Every week, Todd VanDerWerff will be joined by two of Vox's other writers to discuss the previous episode of Mad Men over the course of that week. Check out the recap for this episode here, and follow the whole discussion here. This week, Todd is joined by education reporter Libby Nelson and political writer Dylan Matthews. Keep checking in all week long for new entries.

Dylan Matthews: Todd, in your recap you note that the season-three finale, "Shut the Door. Have a Seat," is "deliberately mirrored" in "Time & Life." That's the main lens through which I watched it, at least as soon as McCann's endgame was made clear. And it was an exciting parallel, especially coming so late in the final season. Mad Men is, as you've argued, extremely adept at using subtext to convey major emotional shifts.

But it's also a show that, contrary to Matthew Weiner's own thinking (to quote from your video: "Telling somebody what happened on Mad Men, that's like a sentence"), often works best when there's a clear plot. "Shut the Door," "The Other Woman," "In Care Of": all of these contain hugely consequential events that felt natural, earned, and, most important, big. Even "The Suitcase" — on some level just an episode of Don and Peggy hanging out — counts under this rubric. They were just hanging out, but the fight and reconciliation were themselves important events in the pair's lives.

"Time & Life" doesn't feel big. Part of that is because our would-be heroes lose, and not in the aftermath of a spirited fight, either. It's not that the partners get thisclose to making Sterling Cooper West happen, only to be foiled. They barely broach the idea, and then it's shut down.

But honestly, the quick defeat didn't even bother me too much. I like the theme of Don, Roger, Pete, Joan, and Ted not being able to get what they want, of rehashing "Shut the Door" to prove that 1970 is not 1964, that people like them don't always get to win anymore, and, crucially, that they're the establishment now, not the rebels.

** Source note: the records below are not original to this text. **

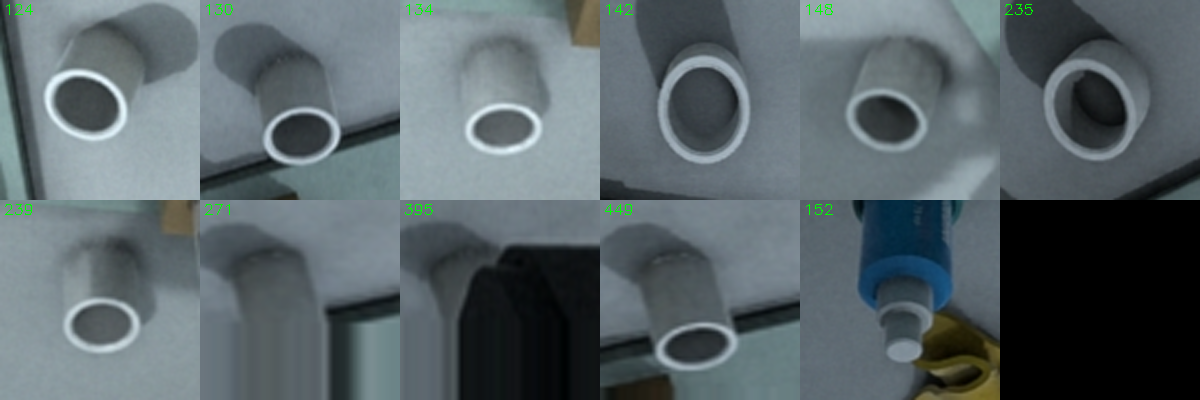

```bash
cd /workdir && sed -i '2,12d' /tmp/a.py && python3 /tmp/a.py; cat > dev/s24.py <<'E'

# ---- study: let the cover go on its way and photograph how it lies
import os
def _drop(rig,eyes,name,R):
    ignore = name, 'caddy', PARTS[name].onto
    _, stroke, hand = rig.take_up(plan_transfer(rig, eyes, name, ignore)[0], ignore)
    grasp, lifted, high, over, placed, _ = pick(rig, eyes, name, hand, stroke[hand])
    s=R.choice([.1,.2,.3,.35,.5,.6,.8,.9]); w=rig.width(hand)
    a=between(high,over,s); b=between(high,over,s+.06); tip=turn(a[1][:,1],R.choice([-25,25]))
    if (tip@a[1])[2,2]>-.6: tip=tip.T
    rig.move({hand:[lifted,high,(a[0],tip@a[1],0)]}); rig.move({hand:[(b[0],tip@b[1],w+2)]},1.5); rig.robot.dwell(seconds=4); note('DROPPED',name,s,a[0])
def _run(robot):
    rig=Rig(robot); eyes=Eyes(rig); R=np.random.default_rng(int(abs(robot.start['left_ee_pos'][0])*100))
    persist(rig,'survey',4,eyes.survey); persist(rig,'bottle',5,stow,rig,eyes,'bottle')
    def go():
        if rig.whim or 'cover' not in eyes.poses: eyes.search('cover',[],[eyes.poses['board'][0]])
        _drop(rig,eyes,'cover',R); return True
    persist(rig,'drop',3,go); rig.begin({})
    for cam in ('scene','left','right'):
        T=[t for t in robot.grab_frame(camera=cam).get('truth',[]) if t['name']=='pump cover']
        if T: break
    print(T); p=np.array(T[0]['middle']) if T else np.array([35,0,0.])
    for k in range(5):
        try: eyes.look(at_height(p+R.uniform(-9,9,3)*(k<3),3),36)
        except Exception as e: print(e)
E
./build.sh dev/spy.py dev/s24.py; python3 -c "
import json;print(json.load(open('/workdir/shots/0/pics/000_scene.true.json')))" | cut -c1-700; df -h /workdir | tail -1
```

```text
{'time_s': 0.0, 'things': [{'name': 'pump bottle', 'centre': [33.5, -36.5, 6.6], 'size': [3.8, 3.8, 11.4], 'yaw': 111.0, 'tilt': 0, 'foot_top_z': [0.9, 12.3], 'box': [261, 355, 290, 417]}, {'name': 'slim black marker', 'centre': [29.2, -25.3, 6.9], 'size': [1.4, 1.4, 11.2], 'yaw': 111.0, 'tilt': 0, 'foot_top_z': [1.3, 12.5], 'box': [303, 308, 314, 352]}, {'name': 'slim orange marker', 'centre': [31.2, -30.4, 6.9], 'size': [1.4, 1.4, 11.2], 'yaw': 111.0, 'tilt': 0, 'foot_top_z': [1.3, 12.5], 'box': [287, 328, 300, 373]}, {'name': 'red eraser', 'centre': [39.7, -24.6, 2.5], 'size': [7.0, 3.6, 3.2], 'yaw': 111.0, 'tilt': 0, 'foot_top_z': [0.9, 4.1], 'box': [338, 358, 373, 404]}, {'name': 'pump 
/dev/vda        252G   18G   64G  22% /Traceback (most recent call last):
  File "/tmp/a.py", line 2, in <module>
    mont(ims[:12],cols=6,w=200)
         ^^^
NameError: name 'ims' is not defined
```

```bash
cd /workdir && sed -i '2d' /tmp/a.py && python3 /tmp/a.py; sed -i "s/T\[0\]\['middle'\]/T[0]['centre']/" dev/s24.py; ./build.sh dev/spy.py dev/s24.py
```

The problem is that the very fact that Sterling Cooper & Partners isn't the underdog makes the stakes of a McCann takeover feel rather low. In "Shut the Door," McCann really did feel like a corporate overlord that would stifle Don's creativity, and the new company really did feel like a bold startup with the potential to do things differently. But by 1970, what's distinctive about SC&P? What sets it apart from McCann, really? And at this point, does it even matter to Don, who's been disengaged from his work since the back half of the season began?

Maybe that's the point. Maybe the partners only tried to resist a takeover because that's what they do in this situation. "We were founded to resist a McCann takeover! We're the people who bolt when the suits come! How can we not fight back?" Maybe they're just going through the motions, and as soon as Jim Hobart points that out to them, their will collapses.

But I ultimately have a hard time recognizing this as a "shitty deal," as you put it. They lose their autonomy? Which of them really cares for their autonomy anymore? When's the last time you heard Roger, Ted, Joan, or Pete say anything that suggested passion for their work?

When Don went around the office asking people what they wanted out of the future of the company, basically everyone said "a bigger account," or some version thereof. Well, McCann has big accounts. It has Coca-freaking-Cola. Satisfied? Or is it just the thrill of nabbing one that motivates these people, rather than getting to shape how the nation's biggest companies sell themselves?

Don, of course, wasn't satisfied with "a bigger account." He wanted something more, something bigger. But that's just Don being Don. He's deeply depressed and prone to existential ruminating. What else is new? There's no development at his workplace that could change that in Don.

In "Shut the Door," I really bought that the future of these people's careers was on the line. They knew what they were there for. Don lived for creative work; Roger thrived on his personal relationships with clients. But I don't buy it anymore.

No one seems to really care about, or for, their job anymore. So who cares if it changes slightly?

Read the recap, and come back tomorrow for Libby's first thoughts.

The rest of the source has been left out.